Berlusconi coivolto in uno scandalo sessuale con un ministro del suo governo

La Capital

Il primo ministro Silvio Berlusconi e un ministro del suo governo sono al centro di un grande scandalo già battezzato come “sexygate”, come quello che dieci anni fa costò quasi la presidenza degli Stati Uniti a Bill Clinton, a causa dei suoi comprovati giochi di sesso orale nella sala ovale della Casa Bianca con la stagista Monica Lewinsky. Secondo quanto afferma il quotidiano argentino Clarín, nel vaso di Pandora delle 8.400 intercettazioni telefoniche realizzate dai magistrati di Napoli in una causa di corruzione che potrebbe portare ad un processo penale contro Silvio Berlusconi, ci sono alcune chiamate che non hanno rilevanza penale ma sono un cocktail esplosivo per il loro forte contenuto erotico e i riferimenti al sesso orale, che gli italiani chiamano “pompino”.
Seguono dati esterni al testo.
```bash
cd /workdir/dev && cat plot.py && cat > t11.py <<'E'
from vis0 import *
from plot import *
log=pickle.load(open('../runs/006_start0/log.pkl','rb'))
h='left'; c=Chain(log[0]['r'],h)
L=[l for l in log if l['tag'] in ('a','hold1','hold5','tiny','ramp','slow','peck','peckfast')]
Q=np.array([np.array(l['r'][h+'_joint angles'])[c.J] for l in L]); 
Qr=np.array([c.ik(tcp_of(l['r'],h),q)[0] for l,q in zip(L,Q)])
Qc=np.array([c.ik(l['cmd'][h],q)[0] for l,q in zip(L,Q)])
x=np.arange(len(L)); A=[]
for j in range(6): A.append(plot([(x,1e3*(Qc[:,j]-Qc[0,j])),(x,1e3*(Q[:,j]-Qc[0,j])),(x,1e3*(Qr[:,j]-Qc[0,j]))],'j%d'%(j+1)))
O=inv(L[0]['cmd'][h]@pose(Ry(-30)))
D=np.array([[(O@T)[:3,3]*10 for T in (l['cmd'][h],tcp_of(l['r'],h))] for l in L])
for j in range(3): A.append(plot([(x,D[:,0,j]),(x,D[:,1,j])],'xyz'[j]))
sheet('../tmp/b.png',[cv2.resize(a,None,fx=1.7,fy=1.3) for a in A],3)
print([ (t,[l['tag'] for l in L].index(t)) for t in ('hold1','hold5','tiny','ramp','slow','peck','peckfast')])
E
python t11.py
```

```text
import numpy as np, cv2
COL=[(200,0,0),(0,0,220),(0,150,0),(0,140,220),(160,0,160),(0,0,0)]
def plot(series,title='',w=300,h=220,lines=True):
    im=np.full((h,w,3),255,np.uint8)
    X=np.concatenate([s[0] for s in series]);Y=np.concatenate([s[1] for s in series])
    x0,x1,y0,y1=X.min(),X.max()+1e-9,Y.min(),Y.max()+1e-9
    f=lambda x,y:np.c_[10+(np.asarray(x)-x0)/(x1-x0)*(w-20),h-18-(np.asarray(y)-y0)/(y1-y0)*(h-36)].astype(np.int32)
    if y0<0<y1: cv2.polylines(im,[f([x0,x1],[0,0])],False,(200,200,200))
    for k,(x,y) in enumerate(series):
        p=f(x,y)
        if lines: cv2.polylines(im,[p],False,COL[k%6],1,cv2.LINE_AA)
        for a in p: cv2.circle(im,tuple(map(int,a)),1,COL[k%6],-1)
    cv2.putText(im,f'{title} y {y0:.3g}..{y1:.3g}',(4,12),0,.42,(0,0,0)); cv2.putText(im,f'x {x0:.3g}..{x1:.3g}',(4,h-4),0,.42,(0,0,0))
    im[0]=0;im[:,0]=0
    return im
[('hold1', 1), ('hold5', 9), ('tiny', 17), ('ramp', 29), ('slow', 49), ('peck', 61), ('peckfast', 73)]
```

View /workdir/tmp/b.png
Il quotidiano La Repubblica cita l’ex viceministro degli Affari Esteri e dirigente socialista Margherita Boniver, devota partidaria di Berlusconi, che riconosce l’esistenza dei messaggi a luci rosse.
Secondo la stampa, nei dialoghi telefonici, Berlusconi e il suo attuale ministro delle Pari Opportunità, Mara Carfagna, di 37 anni, si scambiano frasi di tono più che acceso con allusioni al pompino. All’epoca in cui furono realizzate le intercettazioni giudiziarie, il Cavaliere era il capo dell’opposizione, e la Carfagna un personaggio di fama crescente in televisione

Di grande bellezza, Mara, era già stata la causa di uno scandalo scoppiato l’anno scorso, quando alla consegna dei premi dei suoi canali televisivi (Berlusconi è proprietario delle tre grandi reti commerciali televisive), l’allora capo dell’opposizione le disse pubblicamente: “Se non fossi sposato mi sposerei con te”.
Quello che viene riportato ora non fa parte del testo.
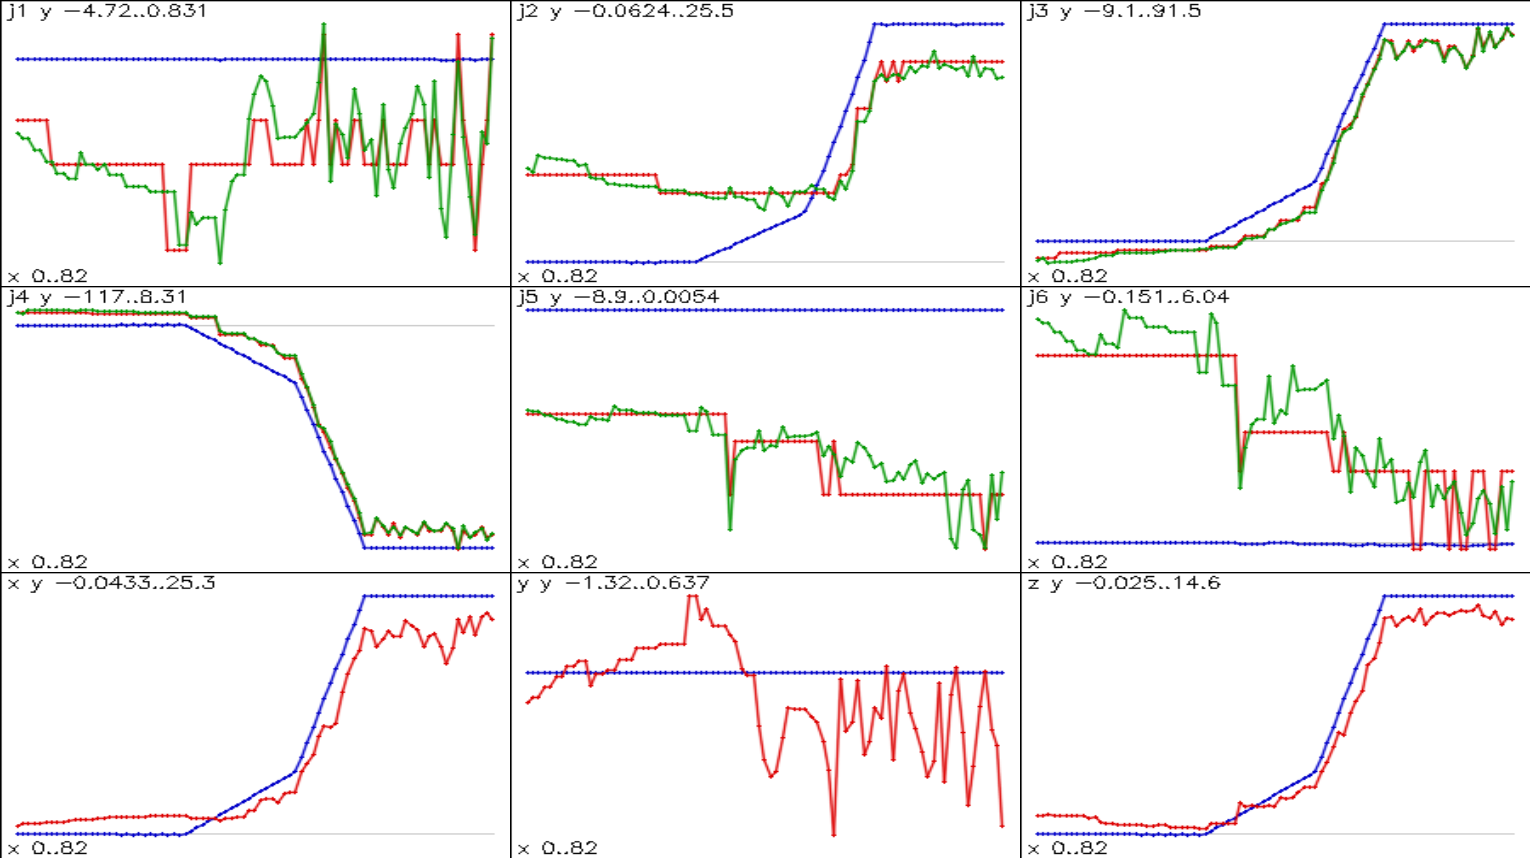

La seconda moglie di Berlusconi, Veronica Lario, altra grande bellezza e madre di tre figli (il Cavaliere ne ha altri due dal suo primo matrimonio), fece esplodere la sua ira in una lettera aperta al marito che pubblicata sul quotidiano La Repubblica, esigendo che chiedesse scusa. Berlusconi si affrettò subito a soddisfarre la richiesta.
Mara è di Salerno e la sua biografia comprende ruoli nella televisione, nel mondo dello spettacolo e nella vita mondana. Però la Carfagna ha studiato anche danza classica, canto ed è laureata in Giurisprudenza.
Cosa sarebbe successo se Clinton avesse nominato Monica Lewinsky ministro, si è chiesto il deputato dell’opposizione Massimo Donadi. L’ex magistrato dell’inchiesta Mani Pulite di Milano, Antonio Di Pietro, duro oppositore parlamentare di Berlusconi, ha affermato che non si può rifugiare nel privato chi nomina un ministro della Repubblica per ragioni estranee alle sue funzioni istitiuzionali.